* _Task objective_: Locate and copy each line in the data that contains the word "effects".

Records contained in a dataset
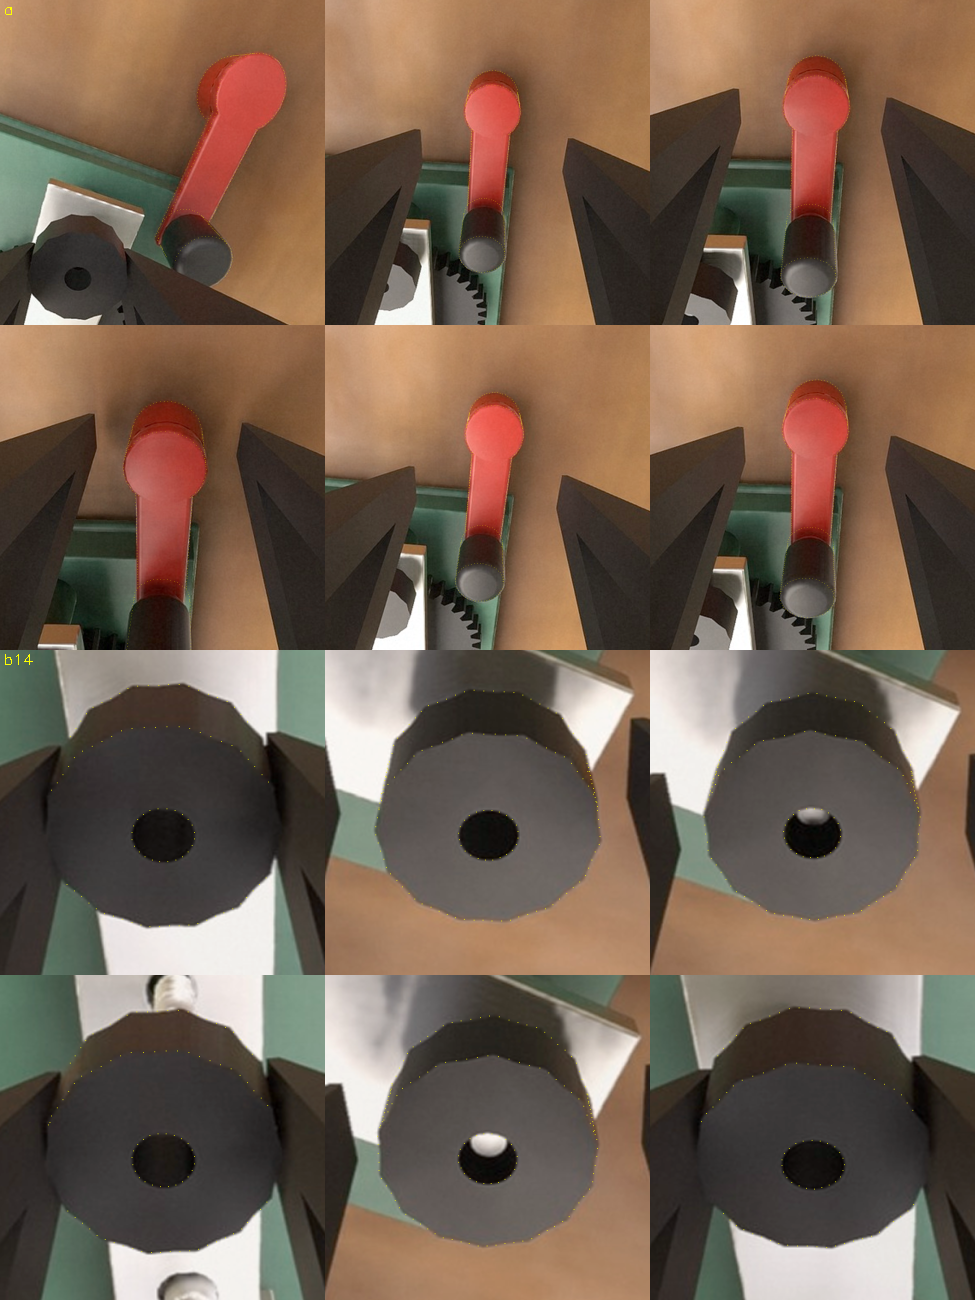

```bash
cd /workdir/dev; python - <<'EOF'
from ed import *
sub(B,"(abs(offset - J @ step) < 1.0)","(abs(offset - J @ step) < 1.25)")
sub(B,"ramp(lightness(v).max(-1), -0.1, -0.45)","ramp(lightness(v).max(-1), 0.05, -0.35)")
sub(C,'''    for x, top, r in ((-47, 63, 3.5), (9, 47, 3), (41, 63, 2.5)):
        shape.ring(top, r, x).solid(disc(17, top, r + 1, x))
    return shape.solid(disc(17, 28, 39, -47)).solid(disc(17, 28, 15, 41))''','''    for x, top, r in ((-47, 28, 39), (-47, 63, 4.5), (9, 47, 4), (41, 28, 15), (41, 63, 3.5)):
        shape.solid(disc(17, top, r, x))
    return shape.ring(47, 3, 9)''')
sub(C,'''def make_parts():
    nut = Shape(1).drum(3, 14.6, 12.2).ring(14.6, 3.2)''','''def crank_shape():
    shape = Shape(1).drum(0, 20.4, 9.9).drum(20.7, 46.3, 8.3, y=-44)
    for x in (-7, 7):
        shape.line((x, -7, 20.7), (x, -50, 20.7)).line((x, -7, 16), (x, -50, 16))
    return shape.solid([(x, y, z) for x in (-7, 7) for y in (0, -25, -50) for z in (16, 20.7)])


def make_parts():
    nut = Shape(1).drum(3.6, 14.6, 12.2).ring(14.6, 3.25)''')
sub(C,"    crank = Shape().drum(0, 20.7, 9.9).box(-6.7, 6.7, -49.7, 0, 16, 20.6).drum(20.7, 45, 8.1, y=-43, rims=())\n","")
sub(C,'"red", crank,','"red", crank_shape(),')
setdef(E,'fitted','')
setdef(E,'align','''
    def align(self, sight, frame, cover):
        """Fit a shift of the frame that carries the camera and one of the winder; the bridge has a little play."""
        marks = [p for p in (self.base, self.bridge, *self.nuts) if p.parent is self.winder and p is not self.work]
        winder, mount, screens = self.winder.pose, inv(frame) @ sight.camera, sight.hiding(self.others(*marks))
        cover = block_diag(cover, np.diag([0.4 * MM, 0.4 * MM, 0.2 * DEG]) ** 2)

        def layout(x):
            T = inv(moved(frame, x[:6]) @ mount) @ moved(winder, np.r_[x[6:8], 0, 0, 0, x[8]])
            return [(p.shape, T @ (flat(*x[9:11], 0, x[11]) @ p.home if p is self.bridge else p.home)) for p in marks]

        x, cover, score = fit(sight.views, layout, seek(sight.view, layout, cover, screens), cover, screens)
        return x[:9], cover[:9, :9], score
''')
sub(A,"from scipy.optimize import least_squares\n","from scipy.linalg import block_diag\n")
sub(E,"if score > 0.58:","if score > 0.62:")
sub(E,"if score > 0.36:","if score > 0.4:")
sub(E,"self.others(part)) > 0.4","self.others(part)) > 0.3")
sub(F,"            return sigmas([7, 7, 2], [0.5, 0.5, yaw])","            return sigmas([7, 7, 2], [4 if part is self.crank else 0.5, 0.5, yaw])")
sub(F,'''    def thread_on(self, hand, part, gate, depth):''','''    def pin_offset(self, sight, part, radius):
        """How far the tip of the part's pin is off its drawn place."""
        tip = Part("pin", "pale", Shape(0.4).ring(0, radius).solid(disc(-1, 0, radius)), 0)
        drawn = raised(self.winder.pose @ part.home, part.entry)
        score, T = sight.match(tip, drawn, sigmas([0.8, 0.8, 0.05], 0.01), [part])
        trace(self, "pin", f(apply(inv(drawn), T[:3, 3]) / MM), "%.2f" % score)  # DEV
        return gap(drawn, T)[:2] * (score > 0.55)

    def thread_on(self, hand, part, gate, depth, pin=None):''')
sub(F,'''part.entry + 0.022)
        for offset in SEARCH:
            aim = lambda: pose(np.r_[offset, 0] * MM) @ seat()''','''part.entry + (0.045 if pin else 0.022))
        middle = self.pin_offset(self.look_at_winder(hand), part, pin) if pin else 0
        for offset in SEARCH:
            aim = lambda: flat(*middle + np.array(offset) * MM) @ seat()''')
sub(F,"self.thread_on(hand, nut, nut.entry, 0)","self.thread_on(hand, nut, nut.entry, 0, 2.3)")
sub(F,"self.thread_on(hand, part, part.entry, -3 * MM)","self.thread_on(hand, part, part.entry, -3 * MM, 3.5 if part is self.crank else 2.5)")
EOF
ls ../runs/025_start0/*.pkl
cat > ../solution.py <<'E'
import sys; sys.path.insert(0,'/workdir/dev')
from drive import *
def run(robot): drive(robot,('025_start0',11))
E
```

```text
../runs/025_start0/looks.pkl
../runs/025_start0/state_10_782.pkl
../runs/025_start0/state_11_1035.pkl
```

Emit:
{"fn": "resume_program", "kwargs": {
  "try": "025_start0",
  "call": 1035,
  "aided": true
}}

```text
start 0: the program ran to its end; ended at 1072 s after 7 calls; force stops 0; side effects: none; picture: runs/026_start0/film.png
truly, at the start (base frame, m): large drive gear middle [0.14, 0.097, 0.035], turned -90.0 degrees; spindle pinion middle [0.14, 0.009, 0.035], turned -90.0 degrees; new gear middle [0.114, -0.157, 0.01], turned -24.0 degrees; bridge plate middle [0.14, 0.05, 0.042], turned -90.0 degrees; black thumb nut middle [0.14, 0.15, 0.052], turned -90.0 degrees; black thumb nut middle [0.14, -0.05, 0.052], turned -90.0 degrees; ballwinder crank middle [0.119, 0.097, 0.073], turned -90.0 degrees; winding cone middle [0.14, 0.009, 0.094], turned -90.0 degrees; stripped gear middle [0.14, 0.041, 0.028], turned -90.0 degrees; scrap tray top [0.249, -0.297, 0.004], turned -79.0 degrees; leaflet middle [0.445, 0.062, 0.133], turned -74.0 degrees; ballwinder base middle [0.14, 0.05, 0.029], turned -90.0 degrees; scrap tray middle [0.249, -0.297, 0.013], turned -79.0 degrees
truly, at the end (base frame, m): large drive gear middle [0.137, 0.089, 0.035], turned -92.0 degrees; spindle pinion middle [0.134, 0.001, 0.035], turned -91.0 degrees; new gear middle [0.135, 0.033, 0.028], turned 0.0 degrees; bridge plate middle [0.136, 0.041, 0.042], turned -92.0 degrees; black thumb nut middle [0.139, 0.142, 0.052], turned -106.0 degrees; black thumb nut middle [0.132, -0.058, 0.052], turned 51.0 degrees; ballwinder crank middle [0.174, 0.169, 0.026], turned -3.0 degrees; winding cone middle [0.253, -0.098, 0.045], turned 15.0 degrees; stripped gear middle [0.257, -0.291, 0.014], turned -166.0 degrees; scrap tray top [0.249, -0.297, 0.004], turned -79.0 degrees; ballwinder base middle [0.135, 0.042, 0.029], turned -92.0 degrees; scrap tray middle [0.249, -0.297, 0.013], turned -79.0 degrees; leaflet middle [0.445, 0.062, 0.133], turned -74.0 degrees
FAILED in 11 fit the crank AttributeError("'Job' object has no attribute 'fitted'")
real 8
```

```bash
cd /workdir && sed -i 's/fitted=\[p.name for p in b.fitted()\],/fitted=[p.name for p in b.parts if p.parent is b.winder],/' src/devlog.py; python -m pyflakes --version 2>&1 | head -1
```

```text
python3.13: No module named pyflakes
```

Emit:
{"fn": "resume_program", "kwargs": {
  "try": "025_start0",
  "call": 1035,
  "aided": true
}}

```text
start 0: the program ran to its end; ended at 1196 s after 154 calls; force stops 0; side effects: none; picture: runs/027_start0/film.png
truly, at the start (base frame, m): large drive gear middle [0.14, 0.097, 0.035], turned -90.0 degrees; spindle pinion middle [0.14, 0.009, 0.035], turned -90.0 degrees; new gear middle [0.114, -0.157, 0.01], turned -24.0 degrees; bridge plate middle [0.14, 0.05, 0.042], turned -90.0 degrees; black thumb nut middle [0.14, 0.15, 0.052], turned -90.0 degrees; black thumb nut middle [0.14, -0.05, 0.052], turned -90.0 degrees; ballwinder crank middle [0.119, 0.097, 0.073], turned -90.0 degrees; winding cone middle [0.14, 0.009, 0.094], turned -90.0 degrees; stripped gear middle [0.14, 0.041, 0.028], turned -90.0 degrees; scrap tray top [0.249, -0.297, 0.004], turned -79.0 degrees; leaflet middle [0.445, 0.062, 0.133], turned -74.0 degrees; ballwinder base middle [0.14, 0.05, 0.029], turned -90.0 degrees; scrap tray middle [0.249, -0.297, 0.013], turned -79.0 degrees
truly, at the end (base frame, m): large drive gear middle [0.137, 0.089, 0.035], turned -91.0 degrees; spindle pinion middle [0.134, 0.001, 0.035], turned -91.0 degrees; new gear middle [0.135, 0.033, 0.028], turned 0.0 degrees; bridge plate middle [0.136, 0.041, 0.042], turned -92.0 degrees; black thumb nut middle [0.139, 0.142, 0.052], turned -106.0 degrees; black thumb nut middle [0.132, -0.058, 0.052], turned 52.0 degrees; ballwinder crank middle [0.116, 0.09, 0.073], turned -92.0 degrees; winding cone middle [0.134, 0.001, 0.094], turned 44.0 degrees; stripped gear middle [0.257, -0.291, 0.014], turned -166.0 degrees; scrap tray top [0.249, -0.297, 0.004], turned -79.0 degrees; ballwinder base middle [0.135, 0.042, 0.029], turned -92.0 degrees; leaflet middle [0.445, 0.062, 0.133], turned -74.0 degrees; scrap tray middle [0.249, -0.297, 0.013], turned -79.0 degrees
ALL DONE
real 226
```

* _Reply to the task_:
start 0: the program ran to its end; ended at 1072 s after 7 calls; force stops 0; side effects: none; picture: runs/026_start0/film.png
start 0: the program ran to its end; ended at 1196 s after 154 calls; force stops 0; side effects: none; picture: runs/027_start0/film.png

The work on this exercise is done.